2016/12/09 のログ
ご案内:「演習施設」に美澄 蘭さんが現れました。
美澄 蘭 > 普段、蘭は演習施設には授業以外で足を運ぶことが無い。
個人練習は、訓練施設のスペースくらいでやるのが感覚的に丁度良いのだ。
その蘭が、何故授業も無いのに来たかと言えば、常世祭の催しのためである。

常世祭期間中、演習区の施設は「制御大会」という名の模擬戦、デモンストレーションが華々しく開かれている。
蘭が足を運んだのは、魔術によるパフォーマンスを主題にした、恐らく最上級に平和な「制御大会」だ。

美澄 蘭 > もちろん、蘭は観覧者の側である。

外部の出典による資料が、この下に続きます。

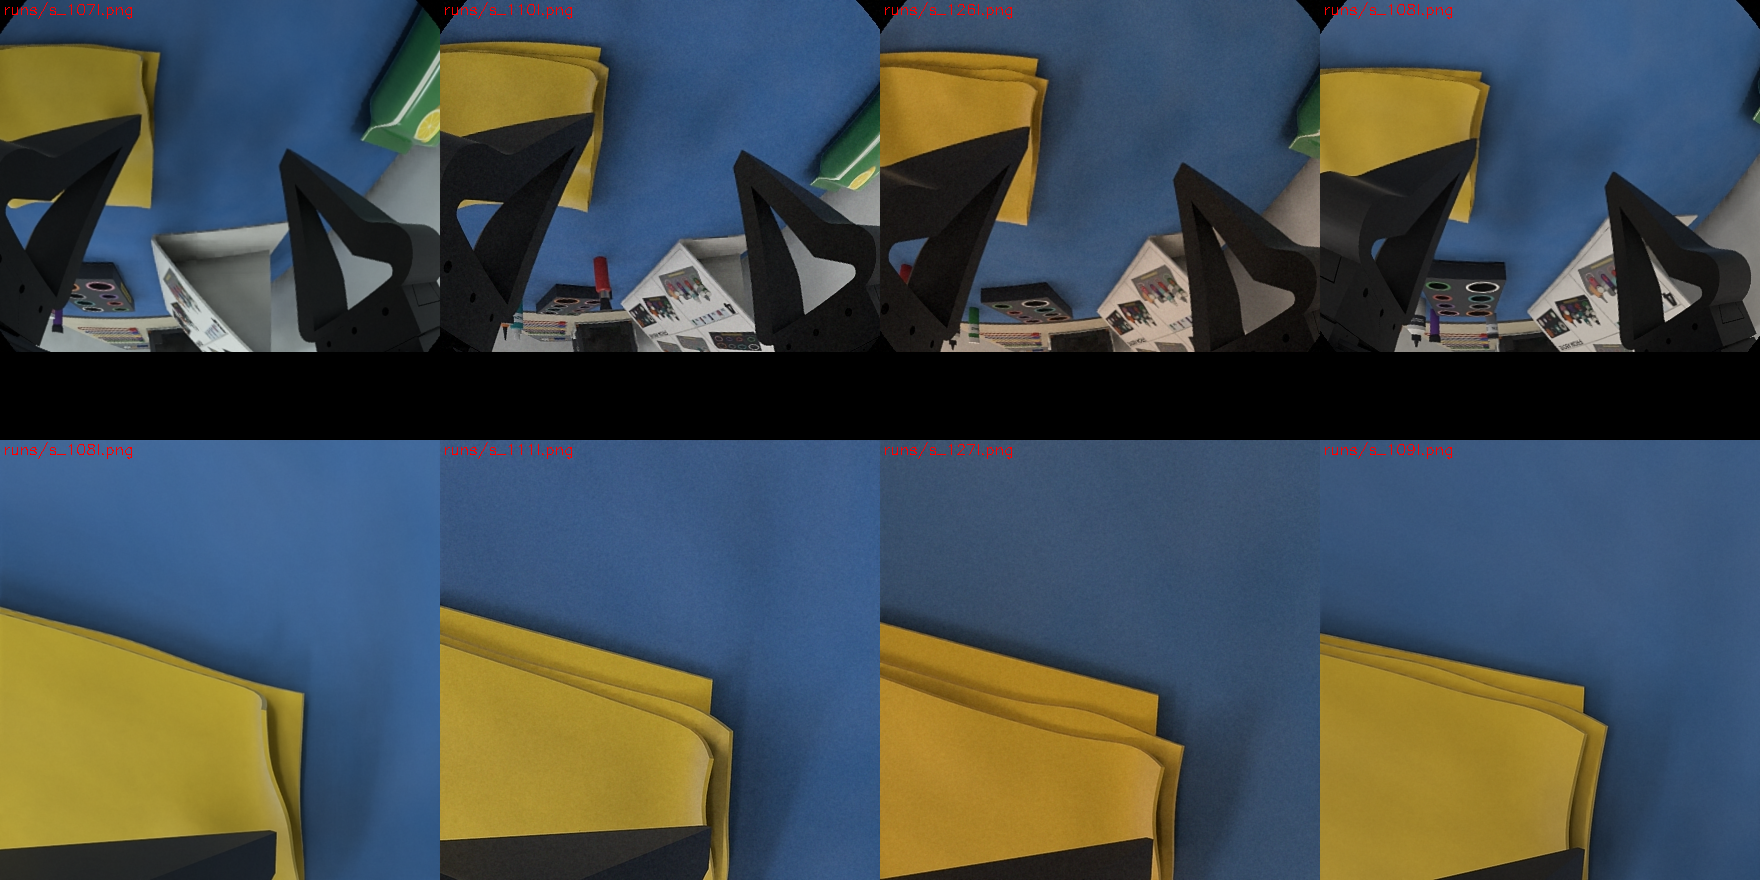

制御大会に出て華々しく披露するほどの技術など、蘭にはまだまだない。

この日のテーマは、「四大元素」だ。
四大元素を司ると、この世界でされている精霊…サラマンダー、ウンディーネ、シルフ、ノームを、音楽に乗せながら魔術で表現してみせるという、合計時間30分ほどのパフォーマンスということである。

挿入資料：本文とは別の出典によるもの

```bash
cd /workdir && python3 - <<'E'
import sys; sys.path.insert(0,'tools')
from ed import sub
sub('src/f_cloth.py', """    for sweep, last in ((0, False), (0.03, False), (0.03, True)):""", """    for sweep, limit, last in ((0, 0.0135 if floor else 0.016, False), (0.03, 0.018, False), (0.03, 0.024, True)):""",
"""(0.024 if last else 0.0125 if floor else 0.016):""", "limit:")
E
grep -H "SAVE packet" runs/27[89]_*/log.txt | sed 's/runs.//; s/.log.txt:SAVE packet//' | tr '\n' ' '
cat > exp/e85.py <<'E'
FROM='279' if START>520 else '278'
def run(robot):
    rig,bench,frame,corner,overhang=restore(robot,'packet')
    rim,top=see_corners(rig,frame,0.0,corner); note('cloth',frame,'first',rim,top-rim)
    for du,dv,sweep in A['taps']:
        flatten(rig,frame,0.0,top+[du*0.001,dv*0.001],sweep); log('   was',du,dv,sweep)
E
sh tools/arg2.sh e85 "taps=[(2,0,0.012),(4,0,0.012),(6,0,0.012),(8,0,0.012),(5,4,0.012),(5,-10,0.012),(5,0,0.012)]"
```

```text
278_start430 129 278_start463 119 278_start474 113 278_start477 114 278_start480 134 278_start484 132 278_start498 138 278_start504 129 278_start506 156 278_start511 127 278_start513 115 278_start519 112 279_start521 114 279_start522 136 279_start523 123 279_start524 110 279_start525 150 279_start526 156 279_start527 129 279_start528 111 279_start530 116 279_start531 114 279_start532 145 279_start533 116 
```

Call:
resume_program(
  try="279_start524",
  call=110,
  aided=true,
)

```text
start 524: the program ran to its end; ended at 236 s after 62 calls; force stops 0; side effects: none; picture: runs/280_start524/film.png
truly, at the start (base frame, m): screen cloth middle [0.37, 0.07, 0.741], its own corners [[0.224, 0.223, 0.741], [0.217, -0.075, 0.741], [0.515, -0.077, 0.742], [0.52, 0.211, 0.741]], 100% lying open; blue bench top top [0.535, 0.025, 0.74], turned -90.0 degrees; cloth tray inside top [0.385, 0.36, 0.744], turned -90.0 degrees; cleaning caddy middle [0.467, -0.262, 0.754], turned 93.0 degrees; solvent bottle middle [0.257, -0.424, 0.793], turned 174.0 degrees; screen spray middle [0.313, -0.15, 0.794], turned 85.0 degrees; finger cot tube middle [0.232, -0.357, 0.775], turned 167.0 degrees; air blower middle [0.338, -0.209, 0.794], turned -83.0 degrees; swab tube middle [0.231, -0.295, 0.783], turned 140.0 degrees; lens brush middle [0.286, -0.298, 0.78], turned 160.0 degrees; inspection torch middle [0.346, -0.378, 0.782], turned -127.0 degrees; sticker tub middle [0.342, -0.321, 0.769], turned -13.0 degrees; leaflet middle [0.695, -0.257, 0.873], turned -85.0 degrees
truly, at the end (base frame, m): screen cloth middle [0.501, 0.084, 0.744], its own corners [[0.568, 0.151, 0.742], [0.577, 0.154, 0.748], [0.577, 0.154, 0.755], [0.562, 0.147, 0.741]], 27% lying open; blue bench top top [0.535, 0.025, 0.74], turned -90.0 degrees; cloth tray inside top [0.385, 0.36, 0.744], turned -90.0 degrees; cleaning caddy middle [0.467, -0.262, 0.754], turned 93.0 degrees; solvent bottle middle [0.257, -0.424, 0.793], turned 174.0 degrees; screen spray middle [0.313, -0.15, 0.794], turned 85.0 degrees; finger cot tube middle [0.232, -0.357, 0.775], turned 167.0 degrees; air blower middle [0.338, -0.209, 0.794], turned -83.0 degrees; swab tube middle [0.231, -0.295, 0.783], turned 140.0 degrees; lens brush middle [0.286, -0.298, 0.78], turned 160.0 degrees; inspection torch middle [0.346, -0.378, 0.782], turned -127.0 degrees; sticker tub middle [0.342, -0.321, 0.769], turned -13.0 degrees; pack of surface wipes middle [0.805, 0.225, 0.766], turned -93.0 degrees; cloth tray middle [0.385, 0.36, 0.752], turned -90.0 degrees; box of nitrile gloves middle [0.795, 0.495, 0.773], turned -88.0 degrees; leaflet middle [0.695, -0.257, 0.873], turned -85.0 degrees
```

『この度は、ご来場下さいまして、誠にありがとうございます…』

観覧スペースで待っていると(蘭は背が低い方ではないので、真ん中よりやや後ろくらいの位置にいる)、舞台パフォーマンス等で事前に流されるアナウンスが聞こえ始めた。

そろそろだ。
蘭の胸が期待に速度を上げ、蘭の色違いの瞳が輝く。

美澄 蘭 > アナウンスが終わり、少しすると地を揺るがすようなティンパニの音が聞こえてくる。
その上で踊る軽快なドラムの響き。早速、「サラマンダー」の演目が始まったのだ。

パフォーマンススペースの空間一面に赤い炎が広がり…その中に、黒と黄色で表されたトカゲの姿が浮かび上がった。

美澄 蘭 > 軽快なドラムや打楽器のリズムに合わせるように火の中を跳ねるトカゲは、どんどんその色を変えていく。
黄色が主体になったり、青くなったり、緑になったり。
背景の炎の色も、白くなったり、黄色くなったり、トカゲの存在を目立たせるように変わる。

音楽は打楽器だけで構成されてはいなかった。
ダブルリードの音がユーモラスな旋律を奏でると、トカゲが火の中を転がったり、どこかわたわたとした愛嬌のある動きをしてみたり。火で表現されているはずのそのトカゲは、まるで生きているかのような動きを見せた。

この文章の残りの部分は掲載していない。